Carmen Luz: Meu trabalho no cinema não é uma extensão. É só outro modo de eu expressar minhas inquietudes. Tenho curiosidade diante das formas artísticas e procuro os meios que melhor possam responder ao que mais me aguça. Mas, de fato, o que é imprescindível pra mim é o movimento. Sempre o movimento das coisas, do mundo, das pessoas. É assim que minha curiosidade se coloca no meu corpo: em movimento
VOGUE – Em nossas conversas durante o Encontro de Cinema Negro Zózimo Bubul e no Festival de Brasília, você me dizia que o cinema é o que te move e não o audiovisual. Pode falar mais um pouco sobre essa diferenciação?
Em mim tem a ver com paixão e educação cinematográfica. Eu aprendi a olhar cinema na televisão, vendo filmes feitos para cinema. O audiovisual é tudo né, aliás é bem grande. Creio que hoje é algo tão grande que inclui, inclusive mercadologicamente, o cinema.
VOGUE – Esse ano perdemos para o COVID-19 um dos maiores nomes da dança mundial, o coreógrafo e bailarino paulistano Ismael Ivo, que levou seu corpo negro para lugares inimagináveis como a direção da “Bienal de Veneza” e do “Teatro Nacional da Alemanha”, na cidade de Weimar, só para citar alguns. Por que é tão difícil para o Brasil aceitar esses corpos em lugares clássicos, contemporâneos e, sobretudo, lugares de poder. Você ainda acha que é necessário esse exílio para ter esse reconhecimento?

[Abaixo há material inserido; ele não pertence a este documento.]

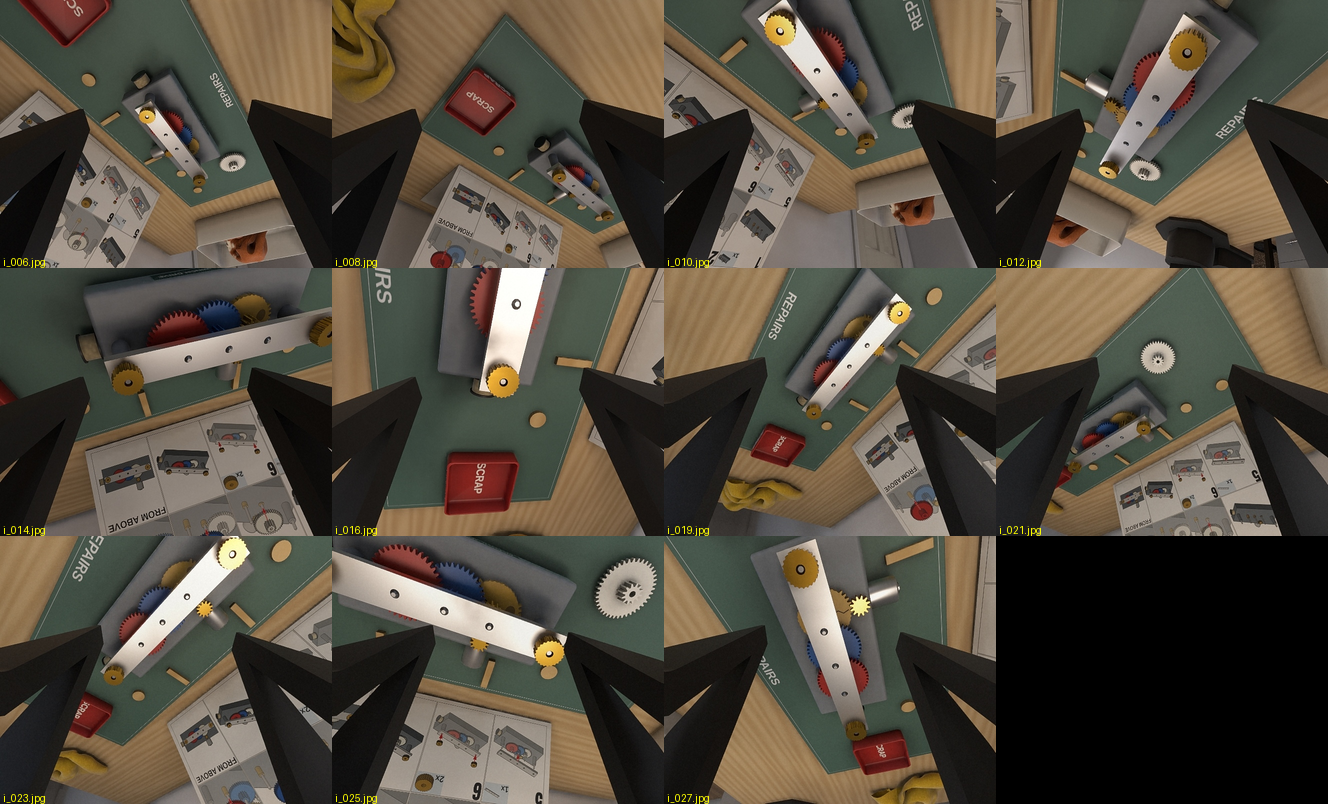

Carmen Luz: O Brasil é racista. E não gosta dos seus negros reis, tampouco de suas rainhas. Não entendeu ainda! Para um que cai na terra, nasce cem.
VOGUE – A chinesa Chloé Chao, diretora do filme Nomadland, foi a primeira asiática e a segunda mulher em 93 anos a levar a estatueta de Melhor Direção. Como você avalia essa “mudança” e de que forma você faria um parâmetro com a situação do mercado cinematográfico brasileiro?
Carmen Luz: Outro dia um amigo comentava que as coisas estão tão ruins que a gente anda comemorando qualquer empate como se fosse uma vitória com muitos gols. No nosso caso, os números existentes não nos deixam comemorar, mas sorrir e lutar. O caminho é longo e precisaremos de força, saúde, inteligência, ginga e dinheiro.
VOGUE – Como Carmen Luz enxerga o futuro a médio prazo? Quais são os seus projetos?
Carmen Luz: Estou trabalhando em dois projetos que completam a trilogia que começou com Um Filme de Dança. Estou preocupada com uma linguagem documental entre o ensaio e dança. São filmes coreográficos, digamos assim. Os dois projetos visam contribuir para uma mudança, influenciar o pensamento e prática racista da dança brasileira e o olhar do público.